Spare Us, Joe Walsh
Former GOP Rep. Joe Walsh has been making noise in recent days about a possible primary challenge to President Donald Trump in 2020.
Trump, Walsh wrote in a New York Times op-ed earlier this month, is not a good leader, but a “racial arsonist who encourages bigotry and xenophobia.”
Walsh should know.
The one-term former House member from Chicago, who now hosts a radio talk show, has a long history of making racist and incendiary comments, particularly about Barack Obama. He falsely accused the former president of being a secret Muslim who hates Israel and regularly questioned his birthplace ― a conspiracy theory also embraced by the current occupant of the Oval Office.
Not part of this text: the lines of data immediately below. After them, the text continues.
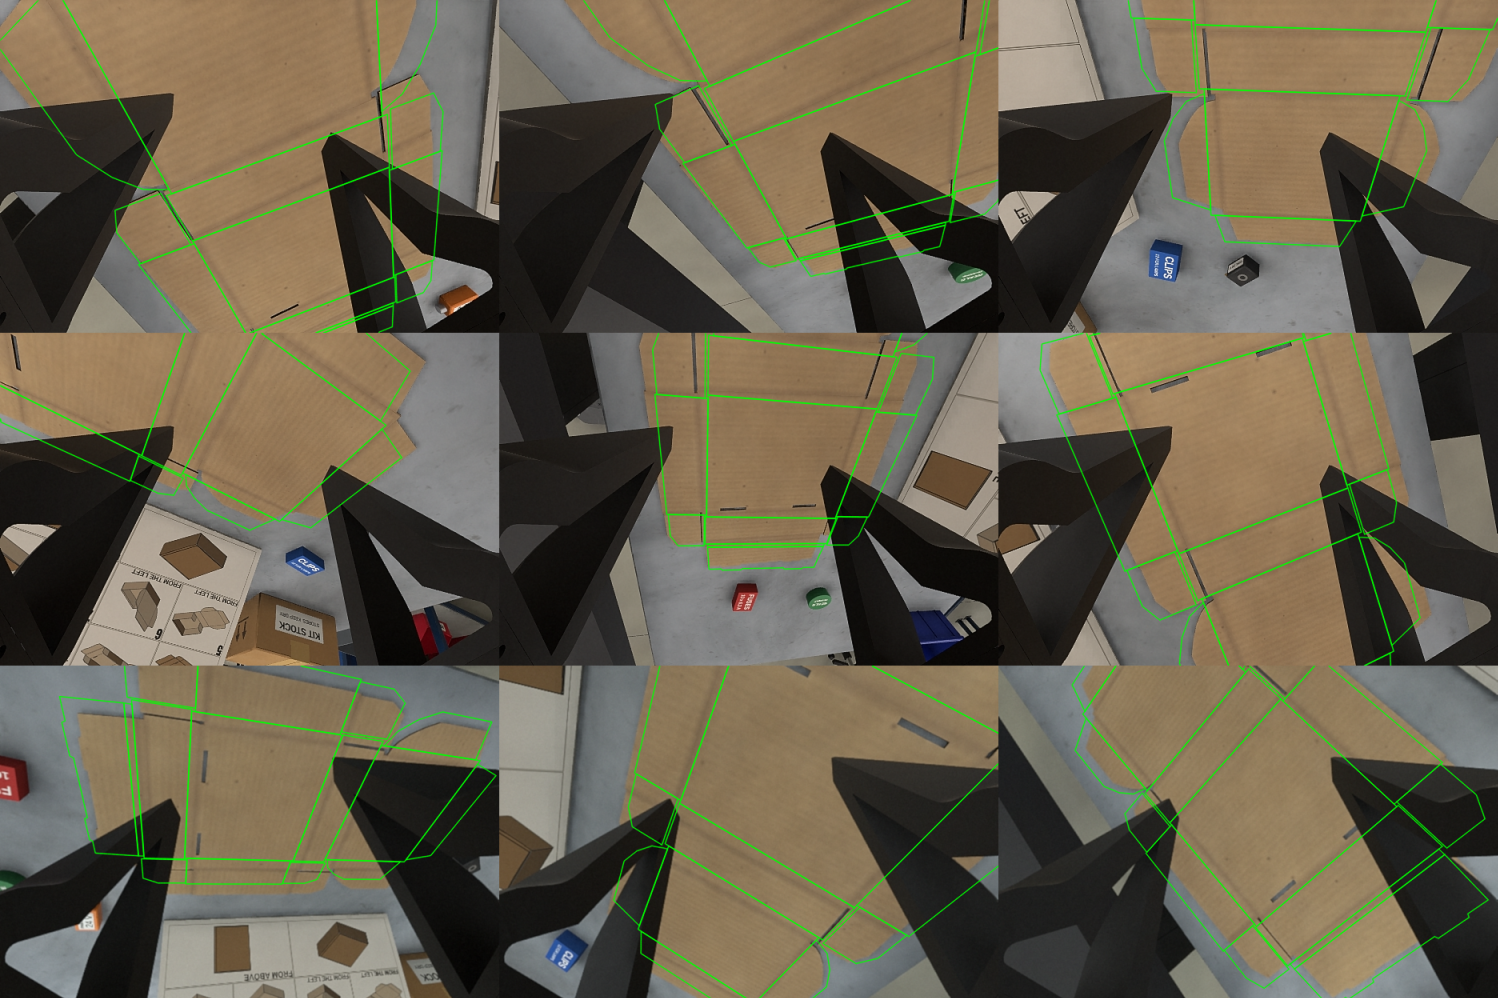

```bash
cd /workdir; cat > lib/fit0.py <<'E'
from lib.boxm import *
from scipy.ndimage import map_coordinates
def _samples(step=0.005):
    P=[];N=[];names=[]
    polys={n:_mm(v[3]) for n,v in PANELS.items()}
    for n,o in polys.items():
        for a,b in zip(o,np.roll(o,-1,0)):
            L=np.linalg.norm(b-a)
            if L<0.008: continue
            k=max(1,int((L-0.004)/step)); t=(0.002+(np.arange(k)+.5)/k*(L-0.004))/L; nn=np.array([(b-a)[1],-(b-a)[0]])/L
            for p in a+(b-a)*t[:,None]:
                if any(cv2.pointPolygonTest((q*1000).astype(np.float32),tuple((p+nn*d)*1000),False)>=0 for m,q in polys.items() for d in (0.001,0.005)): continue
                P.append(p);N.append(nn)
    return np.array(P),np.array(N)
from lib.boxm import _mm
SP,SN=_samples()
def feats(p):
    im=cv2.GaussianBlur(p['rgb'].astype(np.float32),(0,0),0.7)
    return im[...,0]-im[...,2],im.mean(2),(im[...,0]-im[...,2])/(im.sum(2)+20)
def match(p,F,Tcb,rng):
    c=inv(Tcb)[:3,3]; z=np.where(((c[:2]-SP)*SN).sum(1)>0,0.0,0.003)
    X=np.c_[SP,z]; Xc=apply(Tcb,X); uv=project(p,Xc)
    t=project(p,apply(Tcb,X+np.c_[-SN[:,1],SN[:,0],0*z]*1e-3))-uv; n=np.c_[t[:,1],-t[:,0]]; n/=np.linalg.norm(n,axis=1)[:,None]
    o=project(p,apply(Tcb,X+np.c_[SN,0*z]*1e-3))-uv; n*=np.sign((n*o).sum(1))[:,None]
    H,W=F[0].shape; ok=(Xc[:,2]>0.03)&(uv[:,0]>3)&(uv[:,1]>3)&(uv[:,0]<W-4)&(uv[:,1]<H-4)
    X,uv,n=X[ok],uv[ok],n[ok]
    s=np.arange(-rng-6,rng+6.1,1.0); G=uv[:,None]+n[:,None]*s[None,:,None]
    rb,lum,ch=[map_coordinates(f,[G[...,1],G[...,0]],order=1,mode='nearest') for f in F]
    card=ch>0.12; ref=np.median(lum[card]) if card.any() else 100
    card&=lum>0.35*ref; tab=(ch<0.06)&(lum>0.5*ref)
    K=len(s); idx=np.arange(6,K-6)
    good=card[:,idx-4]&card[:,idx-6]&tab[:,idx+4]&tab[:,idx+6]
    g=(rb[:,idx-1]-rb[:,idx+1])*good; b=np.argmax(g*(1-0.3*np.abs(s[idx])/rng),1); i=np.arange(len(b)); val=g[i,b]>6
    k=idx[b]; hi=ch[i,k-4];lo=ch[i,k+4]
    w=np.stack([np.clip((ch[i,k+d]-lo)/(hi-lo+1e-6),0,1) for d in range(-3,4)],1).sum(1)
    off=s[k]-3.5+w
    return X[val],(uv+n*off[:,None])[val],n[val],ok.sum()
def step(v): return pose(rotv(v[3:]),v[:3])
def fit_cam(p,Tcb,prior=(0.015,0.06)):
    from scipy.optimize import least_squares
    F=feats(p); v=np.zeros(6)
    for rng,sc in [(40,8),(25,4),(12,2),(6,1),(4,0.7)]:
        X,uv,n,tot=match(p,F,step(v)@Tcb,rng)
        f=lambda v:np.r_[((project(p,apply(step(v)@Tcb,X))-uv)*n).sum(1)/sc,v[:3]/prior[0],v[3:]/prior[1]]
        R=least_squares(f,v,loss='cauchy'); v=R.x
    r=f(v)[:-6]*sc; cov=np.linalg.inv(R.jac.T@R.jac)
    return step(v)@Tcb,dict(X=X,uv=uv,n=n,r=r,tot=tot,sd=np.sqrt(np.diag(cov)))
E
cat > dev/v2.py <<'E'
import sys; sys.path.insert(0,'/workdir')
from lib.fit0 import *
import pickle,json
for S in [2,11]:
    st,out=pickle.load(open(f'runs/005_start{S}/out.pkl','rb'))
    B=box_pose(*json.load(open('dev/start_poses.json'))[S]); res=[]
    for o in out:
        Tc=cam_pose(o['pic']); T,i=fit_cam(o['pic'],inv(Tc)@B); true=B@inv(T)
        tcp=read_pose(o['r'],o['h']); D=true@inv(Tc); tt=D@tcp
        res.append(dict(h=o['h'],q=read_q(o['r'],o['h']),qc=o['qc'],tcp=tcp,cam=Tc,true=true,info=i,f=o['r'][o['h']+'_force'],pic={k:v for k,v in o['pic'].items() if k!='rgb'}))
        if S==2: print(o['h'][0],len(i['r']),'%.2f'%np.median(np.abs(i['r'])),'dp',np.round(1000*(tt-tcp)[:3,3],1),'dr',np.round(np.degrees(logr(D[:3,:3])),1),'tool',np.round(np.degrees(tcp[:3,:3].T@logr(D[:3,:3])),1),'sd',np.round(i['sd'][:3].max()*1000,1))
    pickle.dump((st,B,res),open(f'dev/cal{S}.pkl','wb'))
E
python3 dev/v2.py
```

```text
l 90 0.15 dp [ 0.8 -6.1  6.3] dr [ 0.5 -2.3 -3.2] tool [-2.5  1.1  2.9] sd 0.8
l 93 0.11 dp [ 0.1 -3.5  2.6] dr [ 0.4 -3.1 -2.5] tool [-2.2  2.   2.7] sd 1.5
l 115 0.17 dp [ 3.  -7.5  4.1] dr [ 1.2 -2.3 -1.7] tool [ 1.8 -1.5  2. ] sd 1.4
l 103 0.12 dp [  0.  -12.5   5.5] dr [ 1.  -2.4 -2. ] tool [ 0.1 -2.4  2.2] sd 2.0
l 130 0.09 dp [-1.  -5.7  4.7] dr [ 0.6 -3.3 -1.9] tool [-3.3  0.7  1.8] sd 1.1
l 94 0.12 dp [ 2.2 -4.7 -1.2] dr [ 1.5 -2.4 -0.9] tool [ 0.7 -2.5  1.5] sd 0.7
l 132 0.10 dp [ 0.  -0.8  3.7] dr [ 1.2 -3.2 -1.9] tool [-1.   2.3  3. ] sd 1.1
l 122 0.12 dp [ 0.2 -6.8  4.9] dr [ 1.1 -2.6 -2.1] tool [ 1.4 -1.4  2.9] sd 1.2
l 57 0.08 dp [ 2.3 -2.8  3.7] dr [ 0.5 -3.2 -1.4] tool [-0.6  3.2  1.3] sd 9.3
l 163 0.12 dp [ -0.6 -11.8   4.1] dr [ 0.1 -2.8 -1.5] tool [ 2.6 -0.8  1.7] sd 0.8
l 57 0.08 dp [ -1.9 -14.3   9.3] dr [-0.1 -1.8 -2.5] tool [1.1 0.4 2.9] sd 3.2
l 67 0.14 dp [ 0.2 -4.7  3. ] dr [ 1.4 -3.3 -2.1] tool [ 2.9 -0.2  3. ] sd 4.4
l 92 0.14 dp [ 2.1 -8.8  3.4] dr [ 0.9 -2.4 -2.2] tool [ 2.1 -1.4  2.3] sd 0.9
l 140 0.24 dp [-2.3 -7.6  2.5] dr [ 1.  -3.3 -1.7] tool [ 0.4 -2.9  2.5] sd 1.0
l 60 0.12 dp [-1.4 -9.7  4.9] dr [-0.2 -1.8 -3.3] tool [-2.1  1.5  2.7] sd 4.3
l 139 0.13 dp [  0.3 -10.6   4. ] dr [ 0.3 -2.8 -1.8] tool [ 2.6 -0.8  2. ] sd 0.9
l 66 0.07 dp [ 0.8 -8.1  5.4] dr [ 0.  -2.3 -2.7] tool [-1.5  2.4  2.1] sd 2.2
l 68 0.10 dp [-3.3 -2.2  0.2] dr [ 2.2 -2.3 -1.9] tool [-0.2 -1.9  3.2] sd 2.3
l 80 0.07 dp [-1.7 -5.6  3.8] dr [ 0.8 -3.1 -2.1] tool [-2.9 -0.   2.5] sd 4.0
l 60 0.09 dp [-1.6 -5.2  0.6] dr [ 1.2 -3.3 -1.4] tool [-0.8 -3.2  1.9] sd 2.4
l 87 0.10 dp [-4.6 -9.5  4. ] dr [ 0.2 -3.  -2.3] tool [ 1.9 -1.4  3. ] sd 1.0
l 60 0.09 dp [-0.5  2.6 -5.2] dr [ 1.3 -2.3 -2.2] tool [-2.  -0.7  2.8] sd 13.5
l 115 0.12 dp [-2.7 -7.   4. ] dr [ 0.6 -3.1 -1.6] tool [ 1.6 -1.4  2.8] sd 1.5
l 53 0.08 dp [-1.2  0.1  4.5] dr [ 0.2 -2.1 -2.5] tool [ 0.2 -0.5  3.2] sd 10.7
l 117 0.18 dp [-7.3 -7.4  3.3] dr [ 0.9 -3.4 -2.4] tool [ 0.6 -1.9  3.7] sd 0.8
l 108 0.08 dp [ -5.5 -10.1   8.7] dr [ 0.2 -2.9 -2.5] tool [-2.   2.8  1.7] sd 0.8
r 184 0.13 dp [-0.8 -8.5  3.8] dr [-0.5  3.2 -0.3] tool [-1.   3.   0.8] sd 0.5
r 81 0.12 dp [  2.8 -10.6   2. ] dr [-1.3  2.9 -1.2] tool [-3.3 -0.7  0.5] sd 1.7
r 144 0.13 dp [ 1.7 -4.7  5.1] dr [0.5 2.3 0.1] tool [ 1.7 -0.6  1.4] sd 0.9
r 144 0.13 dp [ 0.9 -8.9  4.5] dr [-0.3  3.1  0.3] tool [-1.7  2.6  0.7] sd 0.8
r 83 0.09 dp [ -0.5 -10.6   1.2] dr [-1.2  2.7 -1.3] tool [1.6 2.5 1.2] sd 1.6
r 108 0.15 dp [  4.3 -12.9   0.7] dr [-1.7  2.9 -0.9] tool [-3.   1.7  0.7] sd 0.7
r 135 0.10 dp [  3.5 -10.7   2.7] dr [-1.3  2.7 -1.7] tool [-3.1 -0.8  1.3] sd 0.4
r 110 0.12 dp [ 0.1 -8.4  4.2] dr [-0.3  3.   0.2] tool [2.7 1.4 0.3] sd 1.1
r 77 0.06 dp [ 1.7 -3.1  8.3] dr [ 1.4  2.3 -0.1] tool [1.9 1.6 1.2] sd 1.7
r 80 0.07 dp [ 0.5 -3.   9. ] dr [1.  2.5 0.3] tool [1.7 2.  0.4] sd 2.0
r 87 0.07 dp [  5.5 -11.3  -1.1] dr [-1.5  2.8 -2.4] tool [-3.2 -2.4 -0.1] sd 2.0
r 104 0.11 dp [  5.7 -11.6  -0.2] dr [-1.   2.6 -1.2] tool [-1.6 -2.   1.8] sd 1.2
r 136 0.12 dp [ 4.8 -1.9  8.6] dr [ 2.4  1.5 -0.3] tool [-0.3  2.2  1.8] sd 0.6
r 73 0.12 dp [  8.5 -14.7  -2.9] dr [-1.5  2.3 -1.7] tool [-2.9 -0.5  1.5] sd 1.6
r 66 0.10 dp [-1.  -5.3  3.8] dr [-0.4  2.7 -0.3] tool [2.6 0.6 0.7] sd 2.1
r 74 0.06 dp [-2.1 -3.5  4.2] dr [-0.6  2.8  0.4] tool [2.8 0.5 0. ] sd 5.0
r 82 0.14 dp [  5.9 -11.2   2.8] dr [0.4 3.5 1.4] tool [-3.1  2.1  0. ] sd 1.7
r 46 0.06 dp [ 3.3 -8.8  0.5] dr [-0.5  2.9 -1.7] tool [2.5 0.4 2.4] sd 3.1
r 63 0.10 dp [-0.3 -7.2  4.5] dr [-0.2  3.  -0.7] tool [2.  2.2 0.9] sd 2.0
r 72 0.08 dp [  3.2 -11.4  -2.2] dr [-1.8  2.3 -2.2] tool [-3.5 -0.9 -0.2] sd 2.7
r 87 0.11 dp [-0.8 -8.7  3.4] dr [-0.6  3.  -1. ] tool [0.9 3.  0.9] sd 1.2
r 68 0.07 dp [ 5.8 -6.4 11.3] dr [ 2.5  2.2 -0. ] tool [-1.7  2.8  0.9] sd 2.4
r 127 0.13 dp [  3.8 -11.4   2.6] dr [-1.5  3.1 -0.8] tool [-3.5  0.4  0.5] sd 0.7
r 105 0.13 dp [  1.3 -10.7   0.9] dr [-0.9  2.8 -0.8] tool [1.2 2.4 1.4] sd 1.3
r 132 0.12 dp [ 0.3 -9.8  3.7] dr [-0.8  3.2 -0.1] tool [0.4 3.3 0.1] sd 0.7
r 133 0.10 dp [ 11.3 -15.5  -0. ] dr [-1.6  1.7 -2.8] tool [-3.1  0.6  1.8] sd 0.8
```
Obama, Walsh further argued, only won the 2008 election because he is a “black man who was articulate.”
In 2016, after a police shooting in Dallas, Walsh promised “war” and warned Obama to “watch out,” alleging that he helped get “cops killed.” After the 2015 domestic terror attack in San Bernardino, California, he urged people to “do whatever we can to defeat Islam.” He was also briefly kicked off the air for using racial and ethnic slurs on his radio show.
Then there’s Walsh’s work boosting Trump during the 2016 election ― which he has since renounced as a mistake ― and his explosive Twitter account:
One prominent Never Trump Republican, at least, isn’t buying it.
“No Republican pushed birther nonsense and jerk store politics more than Joe Walsh. No thanks, Joe. You were Trumpy before Trump,” tweeted Doug Heye, a former communications director at the Republican National Committee.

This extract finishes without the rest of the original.